Finding ordered basis of two vector spaces Let $K$ a field and $E, F$ two $K$-vector spaces with ordered basis $B_1 = (e_1, e_2, e_3, e_4)$ and $B_2=(v_1,v_2,v_3)$ respectively. Given $f:E\rightarrow F$ the only linear map such that:
$\\f(e_1)=v_1-v_3,\\f(e_2)=v_1+v_2+v_3,\\f(e_3)=3v_1+2v_2,\\f(e_4)=2v_1-v_2-2v_3,$
How can I find a basis $D_1,D_2$ of $E$ and $F$ such that $M(f,D_1,D_2)=\left( \begin{array}{cccc} 1 & 1 & 1 & 1 \\ 1 & 2 & 3 & 4 \\1 & 4 & 9 & 16\end{array} \right)$?
 A: You have many degree of freedom, so there is not a unique solution.
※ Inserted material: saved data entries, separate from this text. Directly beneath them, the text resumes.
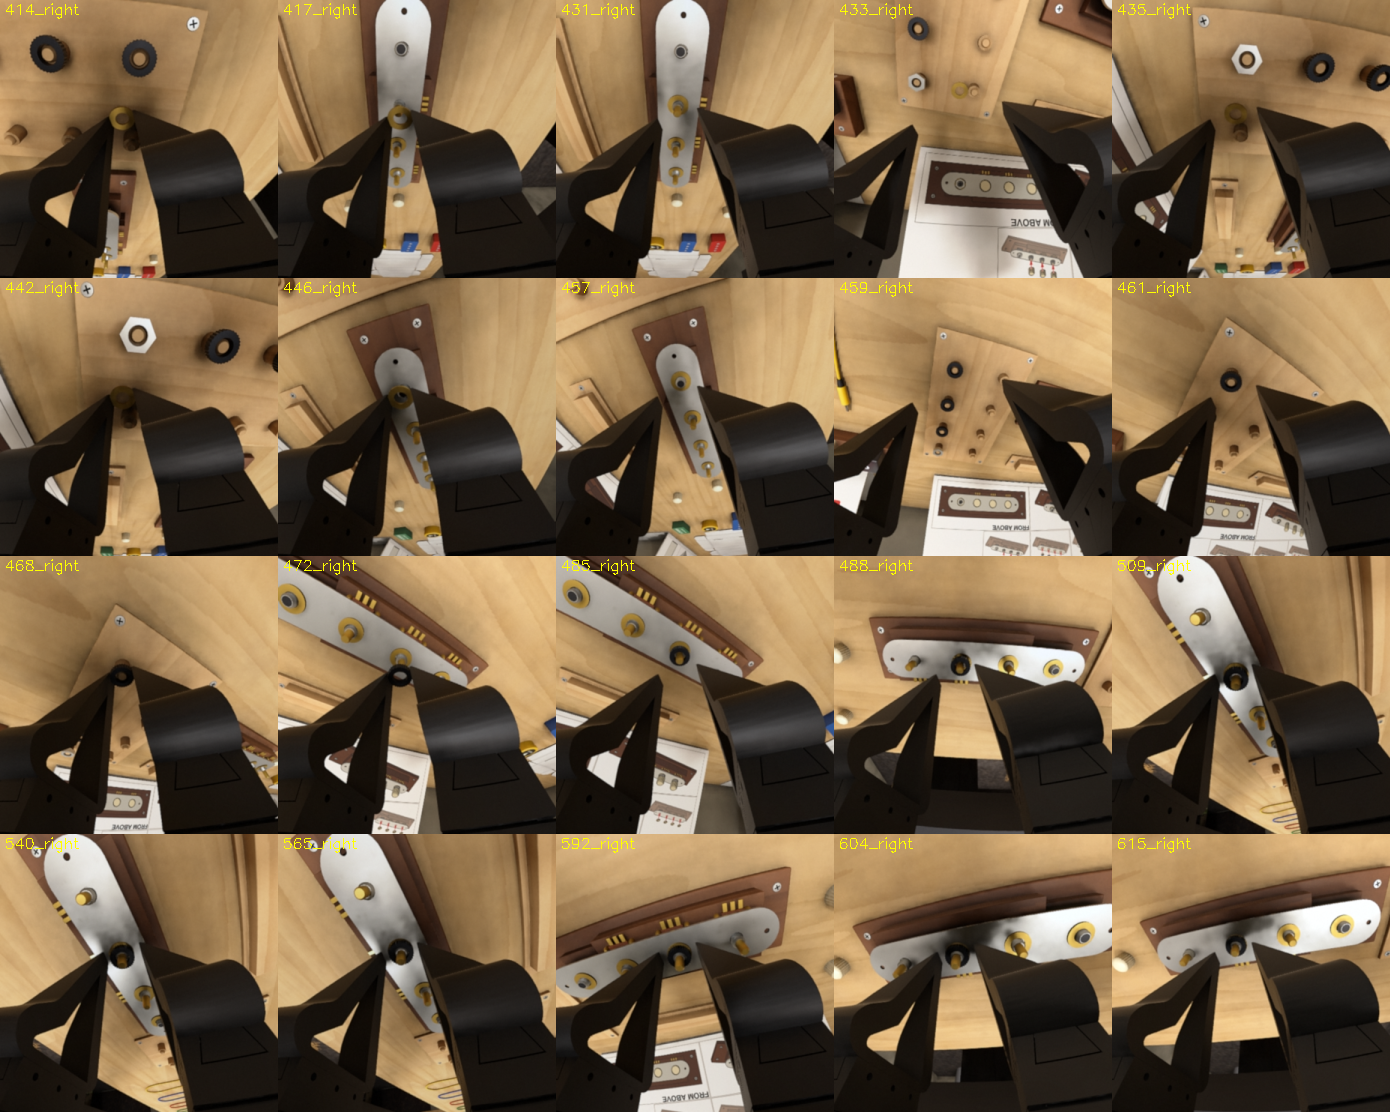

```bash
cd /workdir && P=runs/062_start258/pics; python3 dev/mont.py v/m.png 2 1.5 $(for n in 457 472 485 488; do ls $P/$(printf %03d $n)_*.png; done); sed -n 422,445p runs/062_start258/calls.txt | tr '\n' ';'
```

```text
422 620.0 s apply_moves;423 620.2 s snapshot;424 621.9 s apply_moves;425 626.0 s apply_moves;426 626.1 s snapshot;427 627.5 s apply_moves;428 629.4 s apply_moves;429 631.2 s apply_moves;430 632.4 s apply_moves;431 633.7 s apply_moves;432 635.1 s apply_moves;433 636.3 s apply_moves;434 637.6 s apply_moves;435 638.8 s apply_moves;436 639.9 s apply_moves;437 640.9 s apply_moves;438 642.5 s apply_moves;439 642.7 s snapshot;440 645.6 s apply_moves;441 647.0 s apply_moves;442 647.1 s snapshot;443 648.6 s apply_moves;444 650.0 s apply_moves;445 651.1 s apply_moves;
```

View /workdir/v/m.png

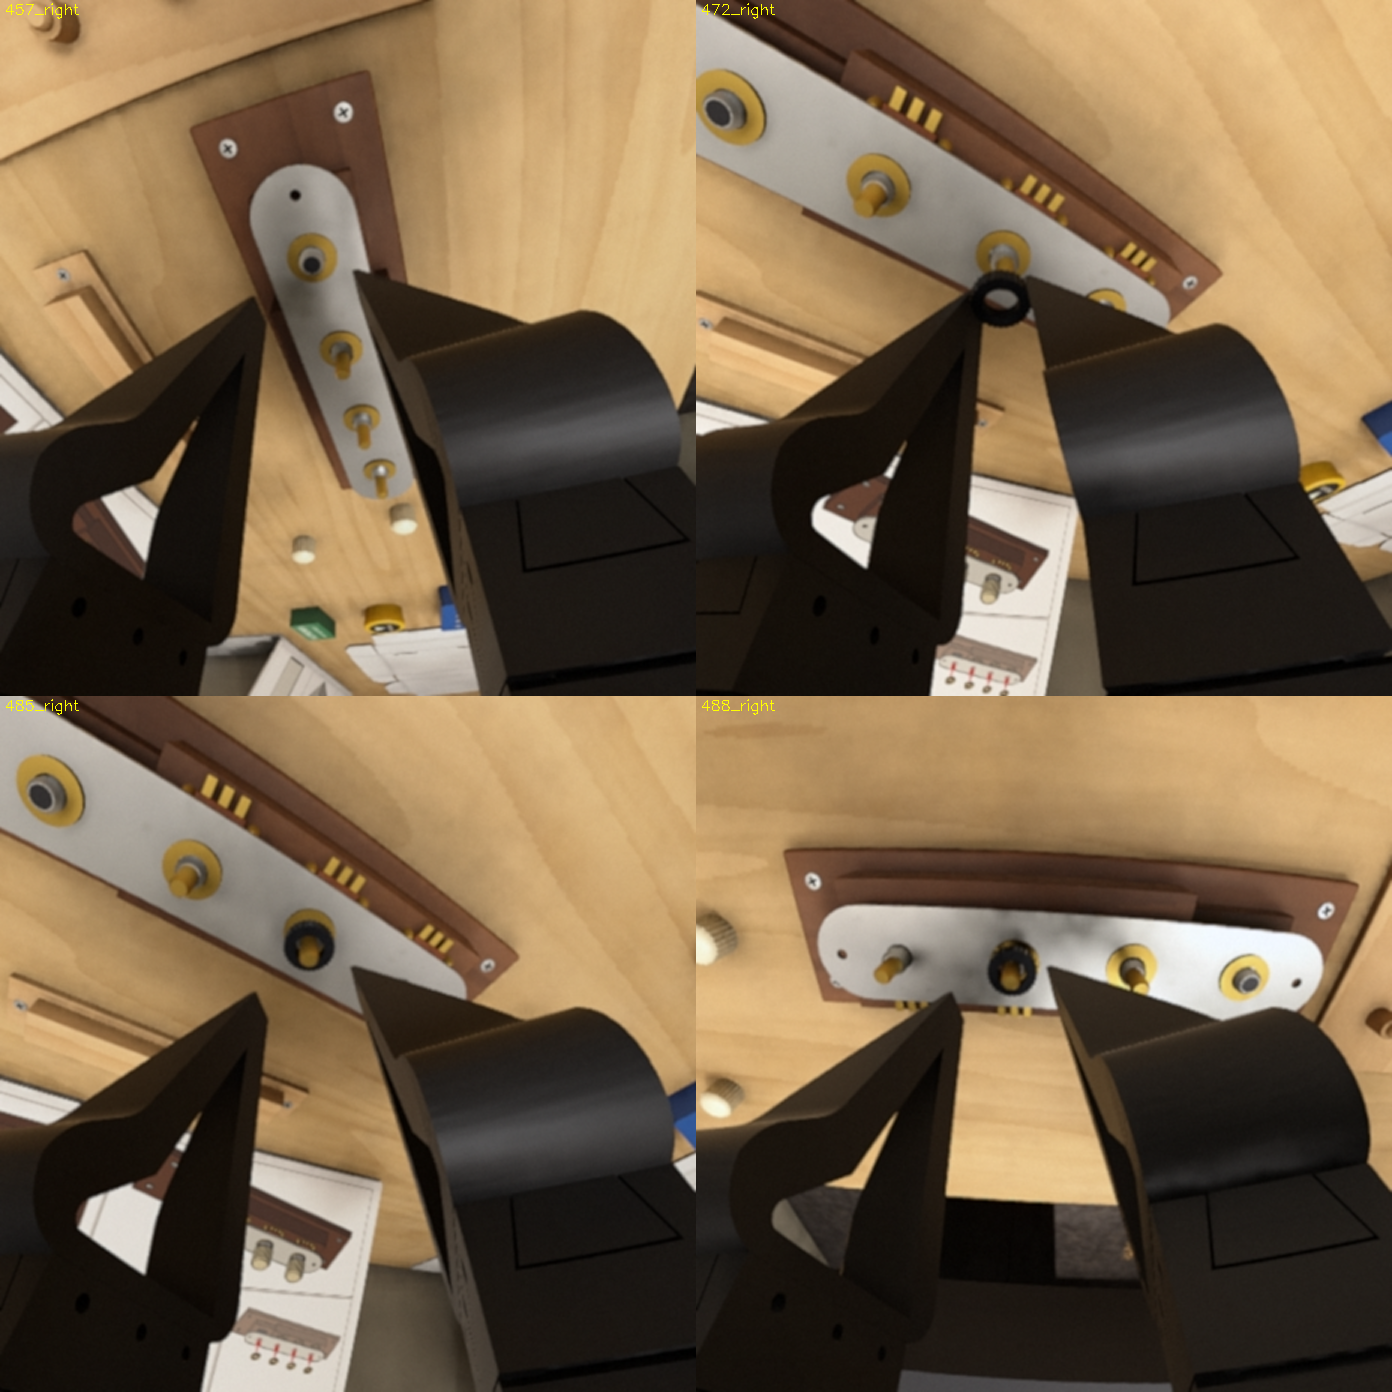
In fact you are looking for two change of basis in dimension $4$ and $3$, so you need a non-singular $4x4$ and a non-singular $3x3$ matrix: $16+9=25$ unknown.
The equation to impose are only $12$ ($4$ vectorial equations in dim $3$).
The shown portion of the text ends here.